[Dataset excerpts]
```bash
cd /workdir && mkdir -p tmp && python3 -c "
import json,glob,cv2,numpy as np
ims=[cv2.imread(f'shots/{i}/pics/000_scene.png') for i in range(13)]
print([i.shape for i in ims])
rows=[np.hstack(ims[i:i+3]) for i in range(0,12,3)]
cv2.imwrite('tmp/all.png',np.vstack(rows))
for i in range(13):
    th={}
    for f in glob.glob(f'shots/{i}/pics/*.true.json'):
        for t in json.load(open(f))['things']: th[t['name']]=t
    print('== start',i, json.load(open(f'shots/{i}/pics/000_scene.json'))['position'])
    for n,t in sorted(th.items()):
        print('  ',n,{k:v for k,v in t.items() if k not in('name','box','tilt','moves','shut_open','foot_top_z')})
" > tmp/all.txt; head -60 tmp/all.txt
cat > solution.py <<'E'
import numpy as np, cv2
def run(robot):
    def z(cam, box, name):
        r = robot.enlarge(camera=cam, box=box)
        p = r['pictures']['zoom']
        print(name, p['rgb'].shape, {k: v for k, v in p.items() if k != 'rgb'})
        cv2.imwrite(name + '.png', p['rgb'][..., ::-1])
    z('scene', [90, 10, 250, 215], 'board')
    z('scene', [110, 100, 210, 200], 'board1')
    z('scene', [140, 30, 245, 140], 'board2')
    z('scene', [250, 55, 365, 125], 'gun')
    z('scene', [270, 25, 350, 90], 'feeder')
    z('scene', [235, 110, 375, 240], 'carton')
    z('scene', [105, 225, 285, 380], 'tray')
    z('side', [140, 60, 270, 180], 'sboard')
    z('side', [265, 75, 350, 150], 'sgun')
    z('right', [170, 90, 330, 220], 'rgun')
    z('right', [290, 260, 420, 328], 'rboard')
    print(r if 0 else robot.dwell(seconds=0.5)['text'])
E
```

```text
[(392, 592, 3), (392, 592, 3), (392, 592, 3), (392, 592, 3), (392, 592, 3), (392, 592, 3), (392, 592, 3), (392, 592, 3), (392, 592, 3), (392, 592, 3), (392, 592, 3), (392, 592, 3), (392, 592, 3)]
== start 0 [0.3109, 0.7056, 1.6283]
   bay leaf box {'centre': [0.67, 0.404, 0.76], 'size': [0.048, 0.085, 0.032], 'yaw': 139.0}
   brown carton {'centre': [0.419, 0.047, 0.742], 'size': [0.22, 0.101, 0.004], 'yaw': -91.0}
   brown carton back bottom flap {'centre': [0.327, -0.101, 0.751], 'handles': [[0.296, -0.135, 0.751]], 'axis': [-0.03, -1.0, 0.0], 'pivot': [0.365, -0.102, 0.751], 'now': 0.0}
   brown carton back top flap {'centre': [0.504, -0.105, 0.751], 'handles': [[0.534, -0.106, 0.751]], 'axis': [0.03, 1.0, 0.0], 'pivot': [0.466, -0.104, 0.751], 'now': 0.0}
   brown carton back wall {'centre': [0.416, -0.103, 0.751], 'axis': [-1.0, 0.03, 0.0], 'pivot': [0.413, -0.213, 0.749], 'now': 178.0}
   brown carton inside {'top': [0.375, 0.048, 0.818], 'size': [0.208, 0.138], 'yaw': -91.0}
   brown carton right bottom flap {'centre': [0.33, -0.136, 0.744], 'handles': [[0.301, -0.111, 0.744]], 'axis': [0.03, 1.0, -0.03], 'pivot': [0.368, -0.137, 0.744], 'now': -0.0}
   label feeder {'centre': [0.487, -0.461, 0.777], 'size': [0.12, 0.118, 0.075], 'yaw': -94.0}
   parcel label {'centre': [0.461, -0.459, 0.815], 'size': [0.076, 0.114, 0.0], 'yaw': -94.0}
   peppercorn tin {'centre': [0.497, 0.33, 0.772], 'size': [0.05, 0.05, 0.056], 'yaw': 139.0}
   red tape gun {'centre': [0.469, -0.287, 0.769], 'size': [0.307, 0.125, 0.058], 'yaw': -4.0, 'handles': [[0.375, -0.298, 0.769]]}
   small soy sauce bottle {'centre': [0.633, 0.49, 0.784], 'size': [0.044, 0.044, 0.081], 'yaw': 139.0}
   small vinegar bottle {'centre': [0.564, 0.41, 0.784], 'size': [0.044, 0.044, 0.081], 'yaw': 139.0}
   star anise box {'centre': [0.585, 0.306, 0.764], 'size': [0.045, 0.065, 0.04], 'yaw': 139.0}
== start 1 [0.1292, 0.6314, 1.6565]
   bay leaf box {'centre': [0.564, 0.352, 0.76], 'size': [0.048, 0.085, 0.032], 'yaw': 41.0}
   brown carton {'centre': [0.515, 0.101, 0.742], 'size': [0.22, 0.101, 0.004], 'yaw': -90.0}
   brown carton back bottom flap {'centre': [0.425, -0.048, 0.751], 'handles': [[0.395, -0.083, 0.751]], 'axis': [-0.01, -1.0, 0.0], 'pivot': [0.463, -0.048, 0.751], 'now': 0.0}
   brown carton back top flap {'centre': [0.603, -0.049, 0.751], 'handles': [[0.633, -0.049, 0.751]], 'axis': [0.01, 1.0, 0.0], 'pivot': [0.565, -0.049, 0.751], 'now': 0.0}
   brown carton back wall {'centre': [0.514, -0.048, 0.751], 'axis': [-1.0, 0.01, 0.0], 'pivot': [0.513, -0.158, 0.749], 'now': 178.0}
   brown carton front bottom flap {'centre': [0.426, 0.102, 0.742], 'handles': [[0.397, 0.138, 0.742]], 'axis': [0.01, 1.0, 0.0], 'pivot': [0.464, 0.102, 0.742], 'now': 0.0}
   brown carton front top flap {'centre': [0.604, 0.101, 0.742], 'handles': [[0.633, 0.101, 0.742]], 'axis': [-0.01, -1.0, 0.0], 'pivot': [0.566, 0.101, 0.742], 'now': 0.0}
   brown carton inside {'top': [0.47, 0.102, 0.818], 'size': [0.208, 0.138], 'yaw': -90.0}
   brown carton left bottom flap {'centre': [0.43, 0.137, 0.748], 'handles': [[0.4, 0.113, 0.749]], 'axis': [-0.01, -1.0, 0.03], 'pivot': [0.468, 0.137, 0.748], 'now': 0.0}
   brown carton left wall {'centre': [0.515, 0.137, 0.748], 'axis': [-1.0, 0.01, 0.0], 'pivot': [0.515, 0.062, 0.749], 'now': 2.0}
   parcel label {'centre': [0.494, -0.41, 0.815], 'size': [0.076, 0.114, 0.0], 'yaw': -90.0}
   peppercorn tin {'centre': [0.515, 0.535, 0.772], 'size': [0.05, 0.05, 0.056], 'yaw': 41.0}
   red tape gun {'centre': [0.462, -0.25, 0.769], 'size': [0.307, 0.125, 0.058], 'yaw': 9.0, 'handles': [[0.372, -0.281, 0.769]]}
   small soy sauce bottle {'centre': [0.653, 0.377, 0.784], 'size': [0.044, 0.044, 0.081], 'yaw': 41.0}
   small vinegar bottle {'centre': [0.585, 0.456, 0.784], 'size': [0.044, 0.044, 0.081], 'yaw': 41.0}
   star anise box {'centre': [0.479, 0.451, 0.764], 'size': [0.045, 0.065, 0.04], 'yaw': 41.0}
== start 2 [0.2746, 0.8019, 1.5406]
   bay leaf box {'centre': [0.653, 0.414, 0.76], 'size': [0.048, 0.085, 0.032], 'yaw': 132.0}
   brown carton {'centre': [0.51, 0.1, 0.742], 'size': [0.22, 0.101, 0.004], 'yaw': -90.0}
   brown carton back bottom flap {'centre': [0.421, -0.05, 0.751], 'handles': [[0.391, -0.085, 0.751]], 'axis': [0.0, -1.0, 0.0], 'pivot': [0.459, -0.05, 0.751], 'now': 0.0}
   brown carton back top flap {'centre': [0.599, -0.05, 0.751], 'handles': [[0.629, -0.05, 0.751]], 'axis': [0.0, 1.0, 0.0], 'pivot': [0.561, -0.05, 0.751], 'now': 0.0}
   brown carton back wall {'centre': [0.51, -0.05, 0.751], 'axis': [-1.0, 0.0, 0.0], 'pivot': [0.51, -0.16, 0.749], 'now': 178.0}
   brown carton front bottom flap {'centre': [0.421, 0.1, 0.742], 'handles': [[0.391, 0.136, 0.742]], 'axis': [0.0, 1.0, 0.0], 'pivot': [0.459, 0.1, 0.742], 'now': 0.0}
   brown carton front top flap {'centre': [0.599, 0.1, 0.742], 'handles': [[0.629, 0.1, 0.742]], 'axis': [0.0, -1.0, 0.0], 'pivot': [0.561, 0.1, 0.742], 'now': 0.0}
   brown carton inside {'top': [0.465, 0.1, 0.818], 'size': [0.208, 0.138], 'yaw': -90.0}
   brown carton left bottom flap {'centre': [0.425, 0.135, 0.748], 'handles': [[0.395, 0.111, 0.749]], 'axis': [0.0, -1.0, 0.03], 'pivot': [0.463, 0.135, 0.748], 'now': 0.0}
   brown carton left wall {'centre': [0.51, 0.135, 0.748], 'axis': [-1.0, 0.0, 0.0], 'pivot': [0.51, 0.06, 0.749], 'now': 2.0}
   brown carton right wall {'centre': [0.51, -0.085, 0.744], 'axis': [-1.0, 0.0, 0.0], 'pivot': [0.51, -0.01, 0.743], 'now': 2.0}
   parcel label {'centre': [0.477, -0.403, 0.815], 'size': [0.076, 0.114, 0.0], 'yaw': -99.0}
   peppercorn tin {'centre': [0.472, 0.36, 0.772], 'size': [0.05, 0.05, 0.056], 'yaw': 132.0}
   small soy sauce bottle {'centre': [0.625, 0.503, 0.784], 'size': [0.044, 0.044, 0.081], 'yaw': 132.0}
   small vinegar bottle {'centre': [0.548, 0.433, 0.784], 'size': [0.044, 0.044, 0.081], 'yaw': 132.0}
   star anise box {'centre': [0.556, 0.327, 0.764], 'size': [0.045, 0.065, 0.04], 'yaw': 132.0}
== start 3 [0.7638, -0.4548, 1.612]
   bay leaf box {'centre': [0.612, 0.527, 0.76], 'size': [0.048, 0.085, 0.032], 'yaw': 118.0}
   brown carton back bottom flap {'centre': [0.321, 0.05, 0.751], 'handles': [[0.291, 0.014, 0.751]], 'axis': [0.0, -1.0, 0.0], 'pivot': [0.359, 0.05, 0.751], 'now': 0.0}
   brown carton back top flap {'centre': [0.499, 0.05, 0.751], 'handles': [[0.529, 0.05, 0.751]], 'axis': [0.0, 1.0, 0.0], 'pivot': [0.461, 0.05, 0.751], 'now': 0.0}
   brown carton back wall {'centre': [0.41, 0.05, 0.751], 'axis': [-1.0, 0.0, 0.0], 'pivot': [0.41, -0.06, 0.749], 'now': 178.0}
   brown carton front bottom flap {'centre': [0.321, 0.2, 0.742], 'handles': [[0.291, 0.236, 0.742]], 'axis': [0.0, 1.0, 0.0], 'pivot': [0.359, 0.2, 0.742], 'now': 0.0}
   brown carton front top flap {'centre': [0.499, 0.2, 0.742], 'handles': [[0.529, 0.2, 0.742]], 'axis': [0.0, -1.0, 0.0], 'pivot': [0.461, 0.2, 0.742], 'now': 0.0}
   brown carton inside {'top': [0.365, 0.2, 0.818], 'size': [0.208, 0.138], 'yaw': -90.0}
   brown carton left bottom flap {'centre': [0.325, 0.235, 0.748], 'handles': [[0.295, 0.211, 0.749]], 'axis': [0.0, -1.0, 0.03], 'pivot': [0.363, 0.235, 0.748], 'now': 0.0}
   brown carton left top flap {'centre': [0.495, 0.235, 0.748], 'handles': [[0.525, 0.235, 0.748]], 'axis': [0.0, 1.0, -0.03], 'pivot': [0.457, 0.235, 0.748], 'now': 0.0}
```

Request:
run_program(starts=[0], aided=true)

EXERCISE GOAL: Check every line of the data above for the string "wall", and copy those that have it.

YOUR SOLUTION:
   brown carton back wall {'centre': [0.416, -0.103, 0.751], 'axis': [-1.0, 0.03, 0.0], 'pivot': [0.413, -0.213, 0.749], 'now': 178.0}
   brown carton back wall {'centre': [0.514, -0.048, 0.751], 'axis': [-1.0, 0.01, 0.0], 'pivot': [0.513, -0.158, 0.749], 'now': 178.0}
   brown carton left wall {'centre': [0.515, 0.137, 0.748], 'axis': [-1.0, 0.01, 0.0], 'pivot': [0.515, 0.062, 0.749], 'now': 2.0}
   brown carton back wall {'centre': [0.51, -0.05, 0.751], 'axis': [-1.0, 0.0, 0.0], 'pivot': [0.51, -0.16, 0.749], 'now': 178.0}
   brown carton left wall {'centre': [0.51, 0.135, 0.748], 'axis': [-1.0, 0.0, 0.0], 'pivot': [0.51, 0.06, 0.749], 'now': 2.0}
   brown carton right wall {'centre': [0.51, -0.085, 0.744], 'axis': [-1.0, 0.0, 0.0], 'pivot': [0.51, -0.01, 0.743], 'now': 2.0}
   brown carton back wall {'centre': [0.41, 0.05, 0.751], 'axis': [-1.0, 0.0, 0.0], 'pivot': [0.41, -0.06, 0.749], 'now': 178.0}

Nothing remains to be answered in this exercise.